No sabían cómo iría esto, Tsunayoshi no peleaba, no le gustaba. Había barrido el piso con todos ellos más de una vez, pero no era un monstruo como Alaude o Demon. La única razón por la que ese hombre barría el piso con ellos era porque solo se limitaban al uso de las llamas y Tsunayoshi las usaba en su contra efectivamente sin usar las suyas propias. Un combate como tal…
No creía que fuera a terminar bien para él hombre que los había cuidado por tanto tiempo, por eso y porque no querían perderlo no querían irse muy lejos. Cualquier cosa, podían tratar de entretenerlo o llegar a algún plan, así tuvieran que rogar…
No hacían nada ahora porque Tsunayoshi se enfadaría, y la ocasión no parecía querer su intervención...
Cloud se levantó y luego salió corriendo hacia Tsunayoshi, su objetivo obvio. El hombre de pelo marrón, a pesar de tener como dos décadas más que Cloud, fue ágil.
Si la situación no fuera tan seria, se hubieran reído de la sorpresa de Cloud al golpear aire. Eso no duro más que un par de segundos. Tsunayoshi esquivo cada golpe, con una gracia casi envidiable, con mimos movimientos y sin hacer ningún gesto de querer atacar. Si Tsunayoshi estaba contando con casar a Cloud, eso no iba a funcionar. Si era como Alaude, tomaría mucho tiempo en que lo hiciera.

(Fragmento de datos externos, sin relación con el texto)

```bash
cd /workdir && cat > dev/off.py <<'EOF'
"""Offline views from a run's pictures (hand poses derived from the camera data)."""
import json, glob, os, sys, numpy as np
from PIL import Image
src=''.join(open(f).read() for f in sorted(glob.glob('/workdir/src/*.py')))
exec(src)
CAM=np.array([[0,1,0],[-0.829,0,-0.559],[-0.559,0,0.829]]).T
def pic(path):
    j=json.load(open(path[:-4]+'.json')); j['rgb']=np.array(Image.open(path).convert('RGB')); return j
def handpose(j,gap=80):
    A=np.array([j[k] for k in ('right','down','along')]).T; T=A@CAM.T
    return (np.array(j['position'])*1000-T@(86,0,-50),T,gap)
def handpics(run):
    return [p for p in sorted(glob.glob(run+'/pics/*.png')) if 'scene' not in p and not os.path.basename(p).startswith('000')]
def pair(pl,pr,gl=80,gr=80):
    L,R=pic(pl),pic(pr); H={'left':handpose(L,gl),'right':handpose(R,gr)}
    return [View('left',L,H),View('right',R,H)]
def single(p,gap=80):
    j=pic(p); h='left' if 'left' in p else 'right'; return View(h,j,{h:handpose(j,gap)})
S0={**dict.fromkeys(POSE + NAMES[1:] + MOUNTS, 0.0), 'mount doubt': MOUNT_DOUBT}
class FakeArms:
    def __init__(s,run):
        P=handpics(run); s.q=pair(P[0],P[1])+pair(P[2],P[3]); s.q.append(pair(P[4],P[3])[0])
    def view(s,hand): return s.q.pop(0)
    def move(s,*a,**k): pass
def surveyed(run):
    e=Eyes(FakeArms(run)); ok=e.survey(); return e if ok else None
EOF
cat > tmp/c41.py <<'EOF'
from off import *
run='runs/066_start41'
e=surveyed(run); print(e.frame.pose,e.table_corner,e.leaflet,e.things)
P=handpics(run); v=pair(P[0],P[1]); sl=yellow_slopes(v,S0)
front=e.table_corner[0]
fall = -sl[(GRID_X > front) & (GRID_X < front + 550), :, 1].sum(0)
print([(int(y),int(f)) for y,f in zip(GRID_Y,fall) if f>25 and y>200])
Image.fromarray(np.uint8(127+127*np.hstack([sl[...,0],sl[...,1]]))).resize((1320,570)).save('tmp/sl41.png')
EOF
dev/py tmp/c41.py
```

- ¡Carajo! – Giraron la cabeza todos ellos, en espanto, al oír a alguien que ya conocían. Storm. – No pensé que fuera a venir ese idiota, y menos a… - Hayato, o Storm, frunció el ceño al ver a Alaude, quien estaba siendo curando por Knuckles en ese momento. Tardaría unos cuantos minutos en curarlo. – Siento llegar tarde, no sabía que ese idiota… - Negó con la cabeza, frunciendo el ceño. – Rhyonei debería de llegar en cualquier momento, estarás bien niño. – Esto, por supuesto, fue con Alaude, quien no lo tomo muy bien mas no dijo nada.
- Ma Ma, solo esta celoso. – Como si la situación no estuviera lo suficientemente mala… - No nos miren así, no dejaremos que nada les pase, Tsunayoshi no nos lo perdonara si les pasa algo. – Como si no hubiera intentado matar a Asari y a varios de ellos antes: - Háganle caso a G, el podrá protegerlos. Sera mejor que entre, se cómo manejar a… - Rain se detuvo, y luego de un momento, al oír un satisfactorio crack, era obvia la razón.
Eso no quería decir que fuera algo esperado. Por nadie. Ni siquiera el mismo Cloud.
- No pensé que alguna vez veríamos a Tsunayoshi hacer esto, kufufufufu… - Más de uno pestañeo ante la bandeja con aperitivos que fue ofrecido. – No creo que debamos intervenir, Takeshi. No a menos que quieras que Tsunayoshi te incluya en eso…
Con "eso", el mago se refería a lo que ahora era un giro dramático en la pelea. Tsunayoshi había tomado a Cloud de la cara en una de esas y lo próximo que Cloud sabia era que le habían dado un gran cabezazo, a lo cual le siguió lo que veían ahora: puñetazos y patadas, y Tsunayoshi las estaba acertando a pesar de que no eran frecuentes.
- Eehhh, igual creo que estará molesto de vernos. – G no fue muy sutil al señalar: - Porque cierto señor pensó que era buena idea usar sus espadas a cada provocación. – No había nada más que humor seco por esto por desgracia.
Cualquier respuesta que pudiera haber habido se esfumo ante otro sonoro crack.
- No sabía que papá pudiera pelear tan bien. – Comento Giotto tanto con horror como admiración.
Ninguno se perdió como la familia de quien los había cuidado por años giraron la cara tan rápido que debió de doler ante tal comentario.